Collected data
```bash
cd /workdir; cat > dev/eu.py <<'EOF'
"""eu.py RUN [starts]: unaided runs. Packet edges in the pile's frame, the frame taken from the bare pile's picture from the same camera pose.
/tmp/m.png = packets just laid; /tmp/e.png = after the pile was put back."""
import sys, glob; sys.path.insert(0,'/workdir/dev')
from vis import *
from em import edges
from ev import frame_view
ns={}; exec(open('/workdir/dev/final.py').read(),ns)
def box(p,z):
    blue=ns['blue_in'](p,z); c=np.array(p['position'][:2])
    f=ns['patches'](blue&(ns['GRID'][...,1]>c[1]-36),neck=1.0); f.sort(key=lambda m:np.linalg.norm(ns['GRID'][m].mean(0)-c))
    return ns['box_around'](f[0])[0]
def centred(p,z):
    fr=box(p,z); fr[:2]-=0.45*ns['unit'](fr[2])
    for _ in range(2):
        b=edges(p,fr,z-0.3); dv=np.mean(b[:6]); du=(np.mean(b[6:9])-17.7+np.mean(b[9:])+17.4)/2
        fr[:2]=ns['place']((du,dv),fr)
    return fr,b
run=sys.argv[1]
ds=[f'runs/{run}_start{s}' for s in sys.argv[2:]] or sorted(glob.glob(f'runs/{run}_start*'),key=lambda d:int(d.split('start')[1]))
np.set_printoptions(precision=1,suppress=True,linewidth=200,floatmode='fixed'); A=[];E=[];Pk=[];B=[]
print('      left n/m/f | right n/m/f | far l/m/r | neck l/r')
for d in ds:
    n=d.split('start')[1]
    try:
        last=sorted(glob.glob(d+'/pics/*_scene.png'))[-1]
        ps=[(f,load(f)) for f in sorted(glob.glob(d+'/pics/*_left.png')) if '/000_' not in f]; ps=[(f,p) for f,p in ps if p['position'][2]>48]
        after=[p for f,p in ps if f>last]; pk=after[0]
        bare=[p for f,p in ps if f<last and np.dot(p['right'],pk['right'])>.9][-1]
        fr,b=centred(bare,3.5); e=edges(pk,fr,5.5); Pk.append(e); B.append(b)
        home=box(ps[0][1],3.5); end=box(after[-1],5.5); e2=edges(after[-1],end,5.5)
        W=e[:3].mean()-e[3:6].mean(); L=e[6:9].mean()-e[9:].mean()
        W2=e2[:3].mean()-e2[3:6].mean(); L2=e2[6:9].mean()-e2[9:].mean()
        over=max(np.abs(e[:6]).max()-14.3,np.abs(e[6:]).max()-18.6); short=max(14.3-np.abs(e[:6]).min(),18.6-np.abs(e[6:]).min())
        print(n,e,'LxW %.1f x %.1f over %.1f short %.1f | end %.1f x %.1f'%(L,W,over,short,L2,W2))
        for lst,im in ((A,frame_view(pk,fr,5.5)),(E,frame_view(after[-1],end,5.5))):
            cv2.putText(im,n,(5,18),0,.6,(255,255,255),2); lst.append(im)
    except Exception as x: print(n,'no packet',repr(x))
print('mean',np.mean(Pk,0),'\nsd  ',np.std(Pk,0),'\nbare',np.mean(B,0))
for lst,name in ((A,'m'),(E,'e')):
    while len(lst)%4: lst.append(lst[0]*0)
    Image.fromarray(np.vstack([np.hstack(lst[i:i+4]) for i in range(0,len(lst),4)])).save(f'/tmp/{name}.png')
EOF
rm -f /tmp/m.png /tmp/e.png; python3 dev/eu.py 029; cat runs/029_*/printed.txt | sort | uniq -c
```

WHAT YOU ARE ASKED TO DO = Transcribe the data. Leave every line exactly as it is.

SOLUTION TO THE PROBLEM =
```bash
cd /workdir; cat > dev/eu.py <<'EOF'
"""eu.py RUN [starts]: unaided runs. Packet edges in the pile's frame, the frame taken from the bare pile's picture from the same camera pose.
/tmp/m.png = packets just laid; /tmp/e.png = after the pile was put back."""
import sys, glob; sys.path.insert(0,'/workdir/dev')
from vis import *
from em import edges
from ev import frame_view
ns={}; exec(open('/workdir/dev/final.py').read(),ns)
def box(p,z):
    blue=ns['blue_in'](p,z); c=np.array(p['position'][:2])
    f=ns['patches'](blue&(ns['GRID'][...,1]>c[1]-36),neck=1.0); f.sort(key=lambda m:np.linalg.norm(ns['GRID'][m].mean(0)-c))
    return ns['box_around'](f[0])[0]
def centred(p,z):
    fr=box(p,z); fr[:2]-=0.45*ns['unit'](fr[2])
    for _ in range(2):
        b=edges(p,fr,z-0.3); dv=np.mean(b[:6]); du=(np.mean(b[6:9])-17.7+np.mean(b[9:])+17.4)/2
        fr[:2]=ns['place']((du,dv),fr)
    return fr,b
run=sys.argv[1]
ds=[f'runs/{run}_start{s}' for s in sys.argv[2:]] or sorted(glob.glob(f'runs/{run}_start*'),key=lambda d:int(d.split('start')[1]))
np.set_printoptions(precision=1,suppress=True,linewidth=200,floatmode='fixed'); A=[];E=[];Pk=[];B=[]
print('      left n/m/f | right n/m/f | far l/m/r | neck l/r')
for d in ds:
    n=d.split('start')[1]
    try:
        last=sorted(glob.glob(d+'/pics/*_scene.png'))[-1]
        ps=[(f,load(f)) for f in sorted(glob.glob(d+'/pics/*_left.png')) if '/000_' not in f]; ps=[(f,p) for f,p in ps if p['position'][2]>48]
        after=[p for f,p in ps if f>last]; pk=after[0]
        bare=[p for f,p in ps if f<last and np.dot(p['right'],pk['right'])>.9][-1]
        fr,b=centred(bare,3.5); e=edges(pk,fr,5.5); Pk.append(e); B.append(b)
        home=box(ps[0][1],3.5); end=box(after[-1],5.5); e2=edges(after[-1],end,5.5)
        W=e[:3].mean()-e[3:6].mean(); L=e[6:9].mean()-e[9:].mean()
        W2=e2[:3].mean()-e2[3:6].mean(); L2=e2[6:9].mean()-e2[9:].mean()
        over=max(np.abs(e[:6]).max()-14.3,np.abs(e[6:]).max()-18.6); short=max(14.3-np.abs(e[:6]).min(),18.6-np.abs(e[6:]).min())
        print(n,e,'LxW %.1f x %.1f over %.1f short %.1f | end %.1f x %.1f'%(L,W,over,short,L2,W2))
        for lst,im in ((A,frame_view(pk,fr,5.5)),(E,frame_view(after[-1],end,5.5))):
            cv2.putText(im,n,(5,18),0,.6,(255,255,255),2); lst.append(im)
    except Exception as x: print(n,'no packet',repr(x))
print('mean',np.mean(Pk,0),'\nsd  ',np.std(Pk,0),'\nbare',np.mean(B,0))
for lst,name in ((A,'m'),(E,'e')):
    while len(lst)%4: lst.append(lst[0]*0)
    Image.fromarray(np.vstack([np.hstack(lst[i:i+4]) for i in range(0,len(lst),4)])).save(f'/tmp/{name}.png')
EOF
rm -f /tmp/m.png /tmp/e.png; python3 dev/eu.py 029; cat runs/029_*/printed.txt | sort | uniq -c
```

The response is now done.